Evangelicals, Catholics Decry Abortion as `Murder’

c. 2006 Religion News Service (UNDATED) A network of evangelical and Catholic leaders, reaffirming its call to build up a “culture of life,” has issued a new statement that links the biblical principle of loving one’s neighbor to care for the unborn, the frail and the dying. “The direct and intentional taking of innocent human […]

c. 2006 Religion News Service

(UNDATED) A network of evangelical and Catholic leaders, reaffirming its call to build up a “culture of life,” has issued a new statement that links the biblical principle of loving one’s neighbor to care for the unborn, the frail and the dying.

“The direct and intentional taking of innocent human life in abortion, euthanasia, assisted suicide, and embryonic research is rightly understood as murder,” declares the new statement, “That They May Have Life” from Evangelicals and Catholics Together.


Despite the strong language, the group rejected charges that they want to establish a “theocracy” or “impose” their convictions on other Americans.

The statement was published in the October issue of the Catholic magazine First Things and announced in this month’s issue of the evangelical magazine Christianity Today.

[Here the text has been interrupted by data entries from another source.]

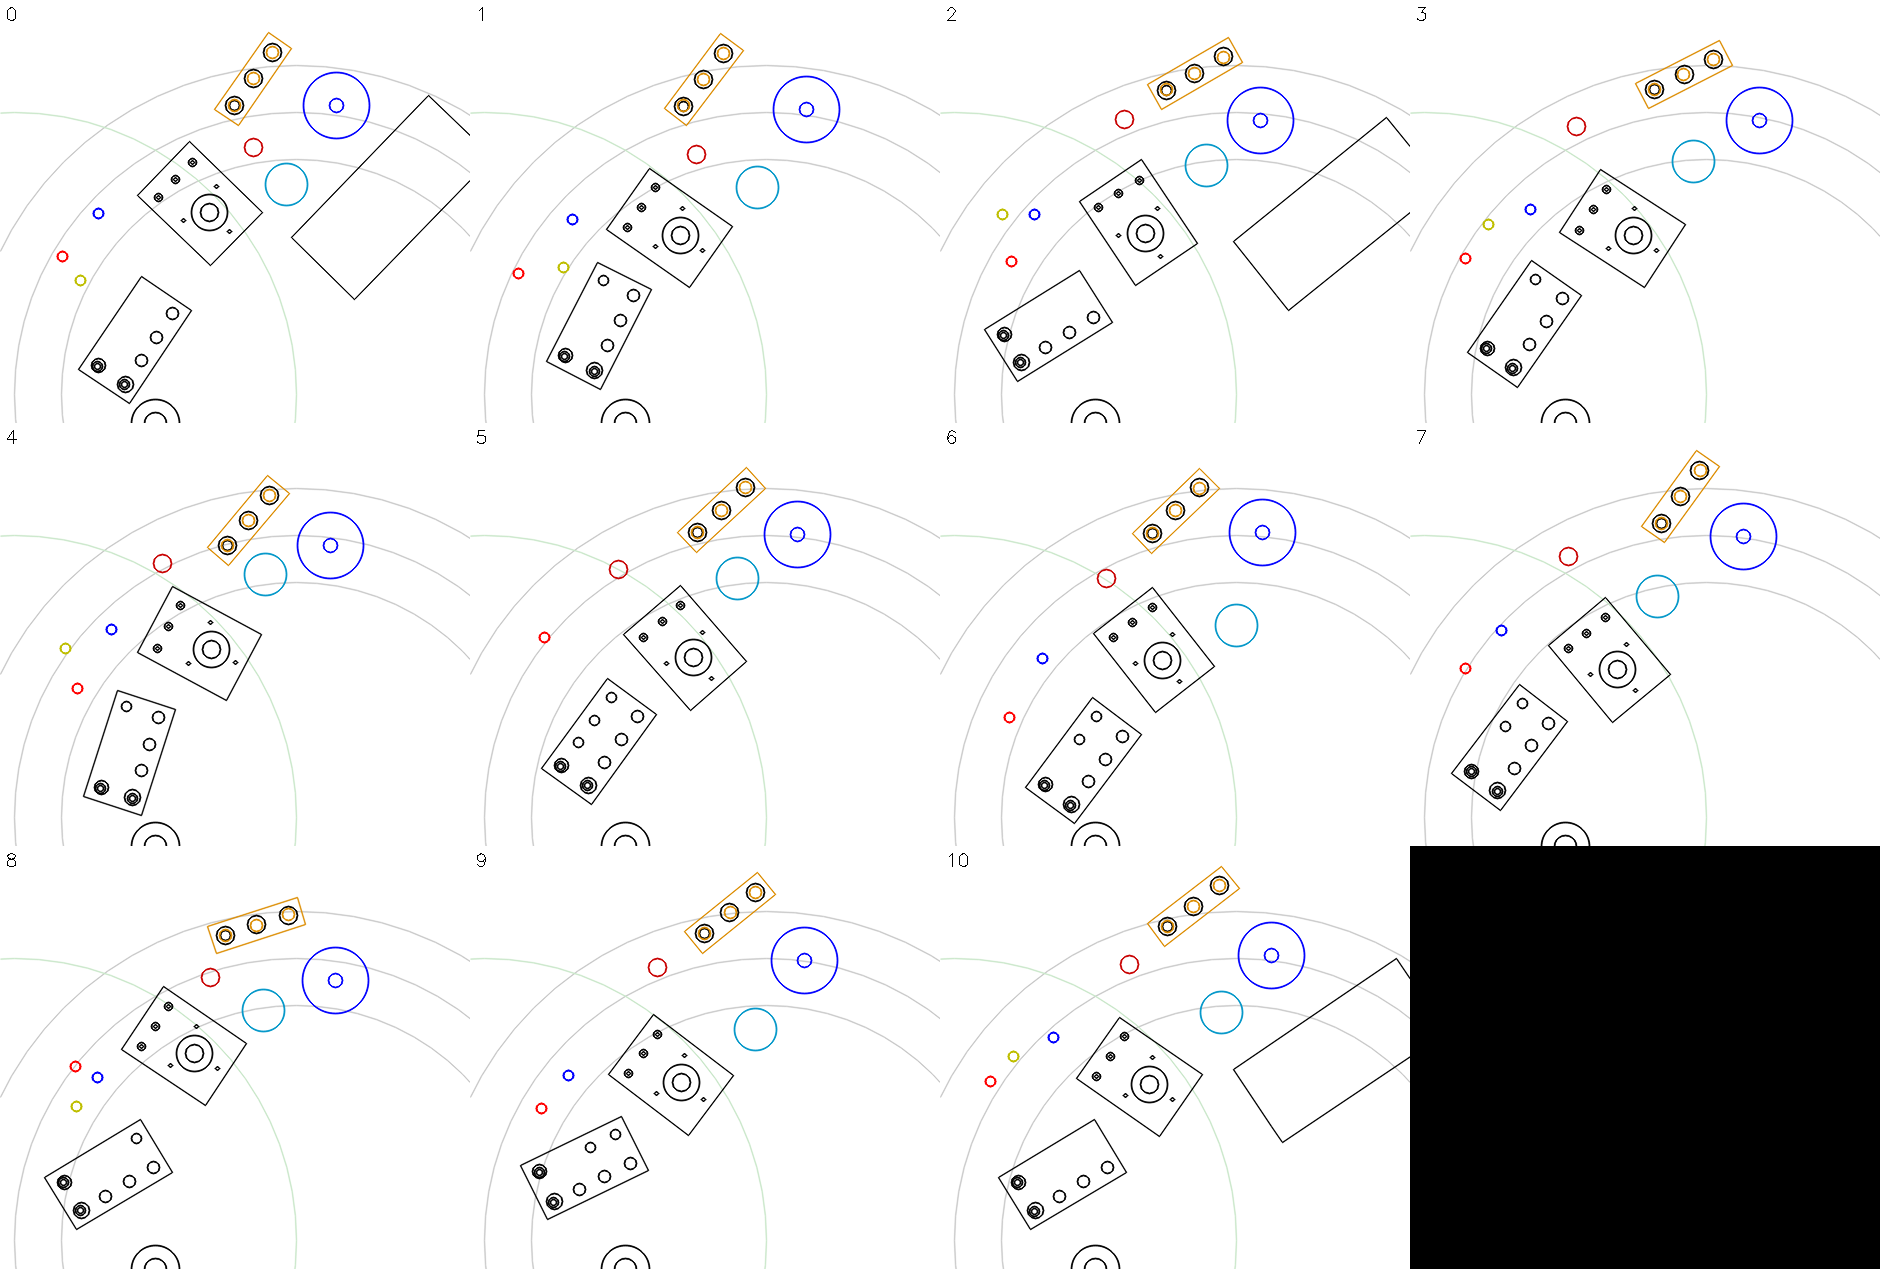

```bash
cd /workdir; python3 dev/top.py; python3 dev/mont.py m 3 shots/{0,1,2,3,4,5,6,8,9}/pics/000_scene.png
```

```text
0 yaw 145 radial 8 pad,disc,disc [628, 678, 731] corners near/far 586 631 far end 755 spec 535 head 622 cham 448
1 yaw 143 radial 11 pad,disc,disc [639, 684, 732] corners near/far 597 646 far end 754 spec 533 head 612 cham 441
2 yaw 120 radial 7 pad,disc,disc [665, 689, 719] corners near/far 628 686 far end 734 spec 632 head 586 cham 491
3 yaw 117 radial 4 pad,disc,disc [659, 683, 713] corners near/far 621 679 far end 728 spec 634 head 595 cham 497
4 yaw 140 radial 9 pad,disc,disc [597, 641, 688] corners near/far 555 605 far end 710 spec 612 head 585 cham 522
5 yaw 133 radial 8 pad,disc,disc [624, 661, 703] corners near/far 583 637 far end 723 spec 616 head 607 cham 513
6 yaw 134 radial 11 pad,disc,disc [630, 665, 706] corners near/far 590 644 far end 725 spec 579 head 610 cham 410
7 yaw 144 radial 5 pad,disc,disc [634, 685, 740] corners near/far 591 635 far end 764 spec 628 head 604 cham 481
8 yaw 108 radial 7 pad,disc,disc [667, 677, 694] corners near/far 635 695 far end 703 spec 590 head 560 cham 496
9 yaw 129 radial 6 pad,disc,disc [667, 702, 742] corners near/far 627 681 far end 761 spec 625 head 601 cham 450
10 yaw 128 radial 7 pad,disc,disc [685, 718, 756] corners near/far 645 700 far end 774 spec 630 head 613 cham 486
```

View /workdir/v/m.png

The Rev. Richard John Neuhaus, editor-in-chief of First Things, said there was “intense” debate over whether to describe abortion as “murder.”

“But we tried to be very precise, namely that any direct and deliberate taking of innocent human life is in ordinary language _ and certainly in the language of the Western moral tradition _ properly called murder,” he said.

In linking defense of human life to allegiance to Jesus, the statement urges “all people of good will” to support a humane society and calls on those involved in the practice of medicine to “recover the moral integrity of their profession.”

The statement marks the sixth time that evangelical and Catholic leaders in the network have issued a joint document. It comes at a time when conservative Protestants and Catholics have overcome theological differences in an effort to work together on causes of mutual concern, such as opposition to gay marriage and assisted suicide.

“We are determined to employ every legal means available to protect, in law and in life, the innocent and vulnerable members of the human community,” the document states.


Previous statements have addressed abortion, pornography and the need for “marginal Christians” to be more active in church. The newest document seeks to find room for civil discussion in the midst of what many call an ongoing “culture war.”

“It is not the case that we wish to `impose’ our moral convictions on our fellow-citizens or, as some recklessly charge, to establish a `theocracy,”’ it reads. “Our intention is not to impose but to propose, educate and persuade.”

Christianity Today Editor David Neff, who wrote an essay on the statement in the October issue of his magazine, said in an interview that he welcomes the latest document from the network.

“I like the emphasis on the tone, on the way in which to address polarization in our society on this while holding firm to a strong, certain commitment to what we see as an essential of Christian ethics,” Neff said.

Evangelical signatories include Chuck Colson, founder of Prison Fellowship; Timothy George, dean of Beeson Divinity School at Samford University in Birmingham, Ala.; and Thomas Oden, professor emeritus of Drew University in New Jersey. Catholic signatories include the Cardinal Avery Dulles, a theologian at Fordham University; and George Weigel, senior fellow at the Ethics and Public Policy Center; and James Buckley, dean of arts and sciences at Loyola College in Maryland.

Additional evangelical endorsers included National Association of Evangelicals President Ted Haggard, author and megachurch pastor Rick Warren and Family Research Council President Tony Perkins.